Publié le: 3 février 2023

Pour une poignée de francs

RENTES AVS – Une nouvelle augmen­tation des rentes AVS est prévue pour le milieu de l’année. Avec une utilité qui resterait faible, sans compter les problèmes générés et le coût prohibitif.

Que faut-il pour qu’une loi soit créée ou modifiée en Suisse? Très peu! Non, extrêmement peu! C’est ce que montre l’adaptation extraordinaire des rentes AVS que le centre, la gauche et les Verts veulent imposer cette année en dépit du bon sens.

Tout va bien ou tout va mal?

Que s’est-il passé? Après une très longue période d’inflation nulle ou parfois même négative, les prix sont repartis à la hausse l’année dernière. Le taux d’inflation en Suisse est passé à 2,8 %. Relativement beaucoup pour notre pays. Mais presque rien en comparaison internationale. Et à peine plus que les 2 % à partir desquels la plupart des économistes commencent à considérer qu’un renchérissement est problématique.

En novembre dernier, le Conseil fédéral a décidé d’augmenter les rentes AVS de 2,5 % au début de cette année. Pour ce faire, il s’est appuyé sur l’indice mixte ancré dans la loi et qui a fait ses preuves. Ce dernier prescrit que les rentes AVS doivent être adaptées au moins tous les deux ans pour moitié au renchérissement et pour l’autre moitié à l’évolution des salaires. Tout va donc pour le mieux dans le meilleur des mondes?

«Non, cela ne va pas du tout», rétorque-t-on à gauche, au centre et chez les Verts. Il n’est pas acceptable que le renchérissement ait augmenté de 0,3 %de plus que les rentes AVS. Sur une rente AVS minimale mensuelle, cela représente finalement 3675 francs. Insupportable!

La gauche, les Verts et le centre ont donc transmis plusieurs interventions demandant la pleine compensation du renchérissement pour les rentes AVS, ce qui est clairement en contradiction avec le droit en vigueur. Le pouvoir d’achat des retraités doit être protégé, quel qu’en soit le prix.

Les élections fédérales en vue

Le véritable moteur de ces revendications irréfléchies est probablement tout autre: les élections fédérales auront lieu l’automne prochain. Et là, quelques cadeaux de campagne à motivation populiste ne peuvent certainement pas faire de mal. Après tout, les électeurs sont (soi-disant) si stupides qu’ils ne se rendent pas compte qu’ils doivent payer eux-mêmes les cadeaux que les politiciens leur offrent.

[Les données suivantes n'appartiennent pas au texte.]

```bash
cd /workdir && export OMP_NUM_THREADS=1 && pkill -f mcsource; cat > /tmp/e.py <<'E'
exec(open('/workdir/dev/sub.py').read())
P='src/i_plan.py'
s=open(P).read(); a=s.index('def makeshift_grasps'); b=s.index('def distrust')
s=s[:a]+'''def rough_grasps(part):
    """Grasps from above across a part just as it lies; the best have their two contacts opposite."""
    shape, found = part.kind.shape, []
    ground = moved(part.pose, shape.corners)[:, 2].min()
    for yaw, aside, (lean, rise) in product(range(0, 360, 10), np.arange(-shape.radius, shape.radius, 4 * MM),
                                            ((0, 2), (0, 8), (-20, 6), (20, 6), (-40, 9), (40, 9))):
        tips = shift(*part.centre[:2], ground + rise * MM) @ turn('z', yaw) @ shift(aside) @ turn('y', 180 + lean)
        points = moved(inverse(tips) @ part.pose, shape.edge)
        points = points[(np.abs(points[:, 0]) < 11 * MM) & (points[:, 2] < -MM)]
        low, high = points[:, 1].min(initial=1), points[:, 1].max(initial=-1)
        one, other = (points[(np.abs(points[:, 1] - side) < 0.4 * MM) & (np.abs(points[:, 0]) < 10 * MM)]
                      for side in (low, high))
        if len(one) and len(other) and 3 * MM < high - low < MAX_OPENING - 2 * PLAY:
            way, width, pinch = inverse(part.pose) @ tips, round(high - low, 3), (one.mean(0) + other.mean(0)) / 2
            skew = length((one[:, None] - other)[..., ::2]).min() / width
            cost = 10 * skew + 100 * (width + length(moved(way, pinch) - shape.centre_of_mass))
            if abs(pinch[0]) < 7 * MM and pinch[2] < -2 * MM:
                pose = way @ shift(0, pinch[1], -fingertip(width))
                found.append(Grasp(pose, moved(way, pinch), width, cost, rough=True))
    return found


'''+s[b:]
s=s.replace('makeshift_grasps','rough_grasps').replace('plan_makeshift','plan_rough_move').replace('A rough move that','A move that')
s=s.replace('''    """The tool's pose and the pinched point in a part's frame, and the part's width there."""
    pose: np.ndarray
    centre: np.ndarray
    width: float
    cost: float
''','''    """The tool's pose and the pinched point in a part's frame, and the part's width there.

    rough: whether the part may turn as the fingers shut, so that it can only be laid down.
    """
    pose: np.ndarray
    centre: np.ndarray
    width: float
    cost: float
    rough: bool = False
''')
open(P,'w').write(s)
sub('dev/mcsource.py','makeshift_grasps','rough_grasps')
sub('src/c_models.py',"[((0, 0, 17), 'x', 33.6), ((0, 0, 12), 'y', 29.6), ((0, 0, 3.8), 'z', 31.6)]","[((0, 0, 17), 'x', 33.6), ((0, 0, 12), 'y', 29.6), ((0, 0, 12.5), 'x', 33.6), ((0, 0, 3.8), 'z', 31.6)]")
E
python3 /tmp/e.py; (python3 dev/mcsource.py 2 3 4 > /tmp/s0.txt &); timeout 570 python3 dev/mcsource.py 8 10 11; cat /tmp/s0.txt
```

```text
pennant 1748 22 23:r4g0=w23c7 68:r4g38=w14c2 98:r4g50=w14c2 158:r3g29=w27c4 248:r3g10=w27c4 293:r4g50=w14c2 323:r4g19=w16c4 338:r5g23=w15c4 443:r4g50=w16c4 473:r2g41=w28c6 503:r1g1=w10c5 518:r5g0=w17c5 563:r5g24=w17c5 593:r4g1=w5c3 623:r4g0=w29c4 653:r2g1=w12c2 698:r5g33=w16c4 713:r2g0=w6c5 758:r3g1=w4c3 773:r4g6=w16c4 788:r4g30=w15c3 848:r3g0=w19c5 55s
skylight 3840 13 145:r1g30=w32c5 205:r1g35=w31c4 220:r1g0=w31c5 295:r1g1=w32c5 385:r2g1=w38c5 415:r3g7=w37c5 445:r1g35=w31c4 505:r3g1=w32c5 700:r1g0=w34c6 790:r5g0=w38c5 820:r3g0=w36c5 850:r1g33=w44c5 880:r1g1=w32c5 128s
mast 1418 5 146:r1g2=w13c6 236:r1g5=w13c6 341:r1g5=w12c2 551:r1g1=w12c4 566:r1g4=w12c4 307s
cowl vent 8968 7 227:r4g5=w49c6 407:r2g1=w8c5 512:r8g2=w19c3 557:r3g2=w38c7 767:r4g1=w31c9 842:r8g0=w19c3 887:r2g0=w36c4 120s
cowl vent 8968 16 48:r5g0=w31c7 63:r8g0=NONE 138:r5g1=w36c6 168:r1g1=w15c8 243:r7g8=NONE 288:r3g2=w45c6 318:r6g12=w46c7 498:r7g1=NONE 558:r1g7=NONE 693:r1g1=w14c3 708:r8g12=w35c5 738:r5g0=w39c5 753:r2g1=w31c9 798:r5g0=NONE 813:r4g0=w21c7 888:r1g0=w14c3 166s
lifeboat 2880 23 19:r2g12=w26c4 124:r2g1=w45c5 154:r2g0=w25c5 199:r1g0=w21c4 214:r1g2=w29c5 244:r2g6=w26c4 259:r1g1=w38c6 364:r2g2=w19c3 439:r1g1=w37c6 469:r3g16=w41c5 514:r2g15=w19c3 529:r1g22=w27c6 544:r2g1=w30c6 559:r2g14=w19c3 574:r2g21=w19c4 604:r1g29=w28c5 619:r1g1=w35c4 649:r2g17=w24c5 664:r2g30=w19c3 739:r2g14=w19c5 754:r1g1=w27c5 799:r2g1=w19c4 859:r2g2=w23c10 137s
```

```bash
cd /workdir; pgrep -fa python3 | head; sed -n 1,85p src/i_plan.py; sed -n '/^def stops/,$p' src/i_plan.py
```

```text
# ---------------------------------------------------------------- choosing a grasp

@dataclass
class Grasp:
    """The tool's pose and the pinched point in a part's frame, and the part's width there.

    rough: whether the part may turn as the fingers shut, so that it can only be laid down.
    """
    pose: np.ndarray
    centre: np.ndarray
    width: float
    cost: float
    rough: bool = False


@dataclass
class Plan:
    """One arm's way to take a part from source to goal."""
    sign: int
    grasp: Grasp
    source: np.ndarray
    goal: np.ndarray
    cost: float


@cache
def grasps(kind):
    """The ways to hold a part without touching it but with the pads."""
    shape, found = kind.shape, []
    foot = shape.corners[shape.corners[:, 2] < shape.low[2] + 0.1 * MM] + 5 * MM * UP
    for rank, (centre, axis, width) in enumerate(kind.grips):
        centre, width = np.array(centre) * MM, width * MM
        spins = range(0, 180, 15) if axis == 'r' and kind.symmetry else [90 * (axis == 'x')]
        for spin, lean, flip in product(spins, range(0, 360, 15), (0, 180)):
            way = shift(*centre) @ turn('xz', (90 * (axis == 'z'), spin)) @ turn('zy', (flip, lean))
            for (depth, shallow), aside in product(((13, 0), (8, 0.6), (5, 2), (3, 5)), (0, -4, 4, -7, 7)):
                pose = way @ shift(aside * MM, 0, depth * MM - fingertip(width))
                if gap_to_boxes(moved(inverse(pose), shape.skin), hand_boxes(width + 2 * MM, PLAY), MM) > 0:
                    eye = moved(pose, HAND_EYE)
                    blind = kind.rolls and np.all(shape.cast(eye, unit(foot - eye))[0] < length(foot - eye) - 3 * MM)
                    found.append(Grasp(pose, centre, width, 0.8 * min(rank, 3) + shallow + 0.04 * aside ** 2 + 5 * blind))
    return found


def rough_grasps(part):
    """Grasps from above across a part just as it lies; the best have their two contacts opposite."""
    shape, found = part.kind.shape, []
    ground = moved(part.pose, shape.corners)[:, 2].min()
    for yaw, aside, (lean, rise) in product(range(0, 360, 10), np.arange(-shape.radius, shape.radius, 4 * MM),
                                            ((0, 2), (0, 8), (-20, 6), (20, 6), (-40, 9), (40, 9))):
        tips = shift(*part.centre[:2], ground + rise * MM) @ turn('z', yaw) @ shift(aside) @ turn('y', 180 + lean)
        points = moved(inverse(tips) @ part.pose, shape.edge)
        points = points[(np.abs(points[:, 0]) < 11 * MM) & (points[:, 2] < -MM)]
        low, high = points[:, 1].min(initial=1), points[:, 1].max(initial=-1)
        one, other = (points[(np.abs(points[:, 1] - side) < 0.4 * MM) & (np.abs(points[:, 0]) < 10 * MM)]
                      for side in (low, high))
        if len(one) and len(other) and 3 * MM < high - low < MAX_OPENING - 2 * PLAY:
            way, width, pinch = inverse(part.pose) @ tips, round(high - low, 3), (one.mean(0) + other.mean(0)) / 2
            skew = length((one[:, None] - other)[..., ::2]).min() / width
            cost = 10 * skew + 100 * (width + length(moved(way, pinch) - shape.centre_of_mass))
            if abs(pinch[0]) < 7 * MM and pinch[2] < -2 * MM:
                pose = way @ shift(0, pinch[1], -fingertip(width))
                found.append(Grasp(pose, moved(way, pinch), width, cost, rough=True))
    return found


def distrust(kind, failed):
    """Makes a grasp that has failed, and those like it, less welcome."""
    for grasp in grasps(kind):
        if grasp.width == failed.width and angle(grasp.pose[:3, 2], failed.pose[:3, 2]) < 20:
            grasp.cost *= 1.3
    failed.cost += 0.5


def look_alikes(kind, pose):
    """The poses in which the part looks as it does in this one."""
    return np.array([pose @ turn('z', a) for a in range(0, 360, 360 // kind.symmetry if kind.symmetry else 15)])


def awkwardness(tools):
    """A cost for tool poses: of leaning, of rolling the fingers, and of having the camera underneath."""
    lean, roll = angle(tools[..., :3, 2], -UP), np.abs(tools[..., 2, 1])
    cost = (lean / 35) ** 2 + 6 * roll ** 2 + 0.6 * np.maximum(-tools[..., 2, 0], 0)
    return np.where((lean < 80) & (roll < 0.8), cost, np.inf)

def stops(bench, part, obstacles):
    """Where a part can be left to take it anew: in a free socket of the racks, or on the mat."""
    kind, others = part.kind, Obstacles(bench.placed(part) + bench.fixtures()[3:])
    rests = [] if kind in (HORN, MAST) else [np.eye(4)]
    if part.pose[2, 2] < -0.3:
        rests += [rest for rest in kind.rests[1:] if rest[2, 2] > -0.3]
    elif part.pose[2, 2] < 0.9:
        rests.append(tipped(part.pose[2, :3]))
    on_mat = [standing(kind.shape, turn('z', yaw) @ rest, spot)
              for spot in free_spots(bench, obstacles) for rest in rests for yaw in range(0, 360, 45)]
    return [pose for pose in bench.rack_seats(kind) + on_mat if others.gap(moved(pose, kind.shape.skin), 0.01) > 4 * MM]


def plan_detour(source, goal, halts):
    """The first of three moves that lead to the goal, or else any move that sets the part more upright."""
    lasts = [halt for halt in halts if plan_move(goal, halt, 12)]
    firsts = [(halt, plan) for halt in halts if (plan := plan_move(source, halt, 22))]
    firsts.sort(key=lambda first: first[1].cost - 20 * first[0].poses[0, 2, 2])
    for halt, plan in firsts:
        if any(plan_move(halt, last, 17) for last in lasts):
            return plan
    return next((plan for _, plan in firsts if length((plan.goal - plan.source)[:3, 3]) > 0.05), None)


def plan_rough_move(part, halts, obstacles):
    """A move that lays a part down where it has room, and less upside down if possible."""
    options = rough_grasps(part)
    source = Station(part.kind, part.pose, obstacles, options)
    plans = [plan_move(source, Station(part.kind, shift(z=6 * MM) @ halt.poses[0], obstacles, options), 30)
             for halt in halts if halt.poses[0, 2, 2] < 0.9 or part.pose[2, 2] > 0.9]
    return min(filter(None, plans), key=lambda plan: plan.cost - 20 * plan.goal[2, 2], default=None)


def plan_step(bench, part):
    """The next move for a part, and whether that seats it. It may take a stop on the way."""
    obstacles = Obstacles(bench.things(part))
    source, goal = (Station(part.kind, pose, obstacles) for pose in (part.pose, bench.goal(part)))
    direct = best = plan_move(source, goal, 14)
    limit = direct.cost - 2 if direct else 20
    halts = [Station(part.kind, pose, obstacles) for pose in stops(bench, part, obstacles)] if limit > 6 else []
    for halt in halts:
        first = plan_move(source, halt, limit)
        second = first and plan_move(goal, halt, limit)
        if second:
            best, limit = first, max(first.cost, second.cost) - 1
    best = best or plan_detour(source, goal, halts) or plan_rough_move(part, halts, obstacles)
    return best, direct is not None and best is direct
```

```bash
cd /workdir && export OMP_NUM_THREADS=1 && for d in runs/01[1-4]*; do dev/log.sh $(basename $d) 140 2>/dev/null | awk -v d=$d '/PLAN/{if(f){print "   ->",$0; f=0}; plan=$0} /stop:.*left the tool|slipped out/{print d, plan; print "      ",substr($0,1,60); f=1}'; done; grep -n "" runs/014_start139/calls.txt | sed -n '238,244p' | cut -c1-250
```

Ici aussi, le principe est le suivant: le repas n’est pas gratuit. Mais le problème est encore plus grave. De tels exercices de redistribution insensés entraînent toujours des frais administratifs élevés – qui doivent également être financés par les contribuables et les cotisants.

Non conforme Ă  la loi

Comme nous l’avons dit, la demande de la gauche et des Verts n’est pas conforme à la loi. Par conséquent, l’administration fédérale doit maintenant préparer en urgence une révision de la loi, qui devra être prédébattue en commission et adoptée par les deux chambres lors de la session de mars prochain. Cela représente déjà un surcroît de travail considérable et coûteux. Mais en fin de compte, il s’agit de compenser 3675 francs supplémentaires pour la rente minimale AVS. Du point de vue des partisans, le fait que cette compensation ne soit que temporaire est tout à fait secondaire.

Une adaptation des rentes en cours d’année crée de nombreuses incertitudes et de nouveaux problèmes. Ainsi, des valeurs limites importantes de la LPP ou les montants maximaux des versements dans le pilier 3a sont liés à la rente minimale de l’AVS. Ces valeurs limites doivent-elles être adaptées en cours d’année et ne sont-elles valables que pour une fraction de l’année ou pour toute l’année? Les questions s’enchaînent. Mais après tout, il s’agit de 3675 francs.

De plus, l’AVS n’a tout simplement pas les moyens de financer des adaptations extraordinaires des prestations. Malgré AVS 21, la prévoyance vieillesse publique se dirige vers d’énormes déficits. Chaque dépense supplémentaire inconsidérée déstabilise encore plus notre principale institution sociale.

La pauvreté? Pas vraiment!

On passe aussi sous silence le fait que les retraités de l’AVS ont massivement profité de l’indice mixte au cours des quinze dernières années. Les rentes ont été augmentées bien plus que les prix. Le pouvoir d’achat des retraités a ainsi progressivement augmenté. Si, au cours d’une seule année, et une année d’exception, le contraire se produisait et dans une modeste mesure, cela ne fera sombrer personne dans la pauvreté.

Il reste encore une lueur d’espoir: le Parlement peut mettre fin à tout cela en rejetant la révision de la loi. Il n’est pas non plus interdit aux politiques de devenir plus intelligents.